AH: And you’ve just returned from a playwright’s retreat, right? A writer’s retreat?

LC: Yes.

AH: Can you tell us about that?

LC: Yes, I went to the Virginia Center for the Creative Arts. It’s an arts colony. I’ve been to it about eight times now over my career, and I was able to work on the play there. It’s in the country, it’s on a farm actually. There are cows. There are horses. The studios are in a converted barn, and it’s just run by incredibly loving people who understand that artists need space and time. You mostly need time to throw out choices. The choices that seem inevitable are the ones that are the result of maybe a thousand choices you made that were wrong.

AH: It needs time to work through the body, right? The story needs time to work through the body and mind and soul.

LC: I think so, yes. And I think that’s a little bit tricky with this commission, or any commission, in that you do need time to live with it.

AH: Yes, people think that writers are just automatons and that they can write this wonderful stuff and just spit it out, but you can’t. It has to come at its own time and every writer has a different process.

LC: Yeah, it was hilarious when screenplay computer programs first came out because they would say, “Well we have all the questions here now that will help you write your screenplay.” Things like “Who’s the protagonist?” and “Who’s the antagonist?” And there are even more subtle questions of course, but I always found that approach really hilarious because I think that is part of the craft – you learn the questions to ask yourself. But the authentic answers take a long time. They come in their own time. Sometimes a piece comes out in three weeks. Others take a year, five years or ten years.
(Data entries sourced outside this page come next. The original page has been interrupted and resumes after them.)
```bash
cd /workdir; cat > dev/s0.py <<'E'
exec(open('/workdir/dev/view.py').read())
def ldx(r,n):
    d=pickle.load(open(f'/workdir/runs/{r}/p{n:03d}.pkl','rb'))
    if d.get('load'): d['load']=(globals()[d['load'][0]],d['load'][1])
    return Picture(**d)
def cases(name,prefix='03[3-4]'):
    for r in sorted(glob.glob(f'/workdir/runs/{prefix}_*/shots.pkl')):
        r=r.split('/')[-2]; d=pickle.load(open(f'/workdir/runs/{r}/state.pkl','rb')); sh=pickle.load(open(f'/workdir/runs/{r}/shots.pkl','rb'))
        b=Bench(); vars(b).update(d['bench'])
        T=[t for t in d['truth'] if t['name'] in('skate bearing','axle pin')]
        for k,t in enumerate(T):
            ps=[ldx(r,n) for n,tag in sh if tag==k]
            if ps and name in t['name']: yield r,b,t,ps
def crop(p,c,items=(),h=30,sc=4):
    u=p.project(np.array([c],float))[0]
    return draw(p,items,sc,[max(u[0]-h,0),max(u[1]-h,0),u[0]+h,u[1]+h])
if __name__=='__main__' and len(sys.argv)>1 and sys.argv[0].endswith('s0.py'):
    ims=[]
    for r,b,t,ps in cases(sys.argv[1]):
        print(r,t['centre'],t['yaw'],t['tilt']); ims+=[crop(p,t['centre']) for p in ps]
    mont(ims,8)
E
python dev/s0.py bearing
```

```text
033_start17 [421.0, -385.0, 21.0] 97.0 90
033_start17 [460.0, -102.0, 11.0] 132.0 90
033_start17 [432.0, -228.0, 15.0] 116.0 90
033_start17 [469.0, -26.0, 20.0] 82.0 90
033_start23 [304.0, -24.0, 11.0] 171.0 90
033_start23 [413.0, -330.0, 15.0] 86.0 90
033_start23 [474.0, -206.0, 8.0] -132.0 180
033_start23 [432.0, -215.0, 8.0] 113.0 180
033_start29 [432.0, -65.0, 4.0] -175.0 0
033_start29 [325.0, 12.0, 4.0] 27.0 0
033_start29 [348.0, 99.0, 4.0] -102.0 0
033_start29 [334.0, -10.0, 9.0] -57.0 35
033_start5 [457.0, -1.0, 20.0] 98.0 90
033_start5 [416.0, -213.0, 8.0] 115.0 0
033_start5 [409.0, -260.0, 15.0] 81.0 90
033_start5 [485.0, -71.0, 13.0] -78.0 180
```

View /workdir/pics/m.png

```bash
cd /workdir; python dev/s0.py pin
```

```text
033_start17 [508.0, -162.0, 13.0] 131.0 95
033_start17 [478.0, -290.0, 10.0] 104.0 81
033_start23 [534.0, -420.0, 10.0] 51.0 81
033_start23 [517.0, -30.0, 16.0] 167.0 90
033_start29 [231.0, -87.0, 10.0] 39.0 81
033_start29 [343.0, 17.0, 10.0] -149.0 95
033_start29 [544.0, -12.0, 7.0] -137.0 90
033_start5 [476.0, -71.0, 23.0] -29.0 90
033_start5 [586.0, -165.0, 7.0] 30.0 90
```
AH: Yes, there’s a biochemistry to writing, isn’t there?

LC: Yes, yes. It is a very mysterious and complex process.

AH: Yes. Could you name for us some of your plays, just so that our listeners can look you up?

LC: Yes. ABANDONED IN QUEENS, CARLA COOKS THE WAR (also known as THREE ITALIAN WOMEN), and SOME GIRLS. This newest play is called DASHURIA, which is the Albanian word for love. Other plays are POSING, and WHAT EVERY GIRL SHOULD KNOW, INTERVIEWING MISS DAVIS and a children’s musical O’SULLIVAN STEW written with the composer Frank Cuthbert. I have a short film called LAST CALL.

AH: Yes, that one was shown quite a lot, wasn’t it?

LC: Yes, it went to a lot of festivals, and it was really wonderful going to film festivals, because when you go to theatre festivals, you either bring your group of actors or you cast there at the festival. But when you go to a film festival, your piece is on a DVD, and it’s been realized already, so the anxiety level is much lower.  And the range of people you meet is extraordinary.  Just really interesting minds.

AH: What is LAST CALL about?

LC: LAST CALL has a lot of secrets in it, but it is basically about two extraordinarily lonely people in Queens, one an older man and one a teenage girl. And it’s about the young girl’s dreams of escaping her life by posing for PLAYBOY.

It’s based on a play. The play was called POSING, which was one-act which then got commissioned by the Belmont Italian American Playhouse to become a full-length, which became SOME GIRLS. That was produced in NY, and then it was workshopped out in Los Angeles at the Pacific Resident Theatre. And then after the workshop, the collaborators wanted it to continue, and so they raised the money for the director, Robert Bailey, and Jude Ciccolella and Dana Dewes, the actors, to make the film. And then we all formed a production company together to finish the work on the film.

AH: That’s wonderful, and you’ve had quite a lot of success in television writing as well.

LC: Yes. I have two team Emmy awards for writing for AS THE WORLD TURNS, and I had also done some other soap work and short film work for HBO.

AH: It sounds to me like you are always learning and trying new things.

LC: Yes, I think that most writers who write for the theatre consider themselves storytellers. When a story is ready to be born, you just gauge – is it for film, is it for prose, is it for a play?

AH: It keeps you versatile. And you’re also a professor. You’ve been a professor for a long time. Actually, we first met when I was a student at Columbia School of the Arts and you were teaching playwriting. And we were both influenced a great deal by Romulus Linney, the playwright and novelist. Unfortunately, we lost him this year, but I wonder if you could talk about what it was like to be a colleague of Romulus Linney?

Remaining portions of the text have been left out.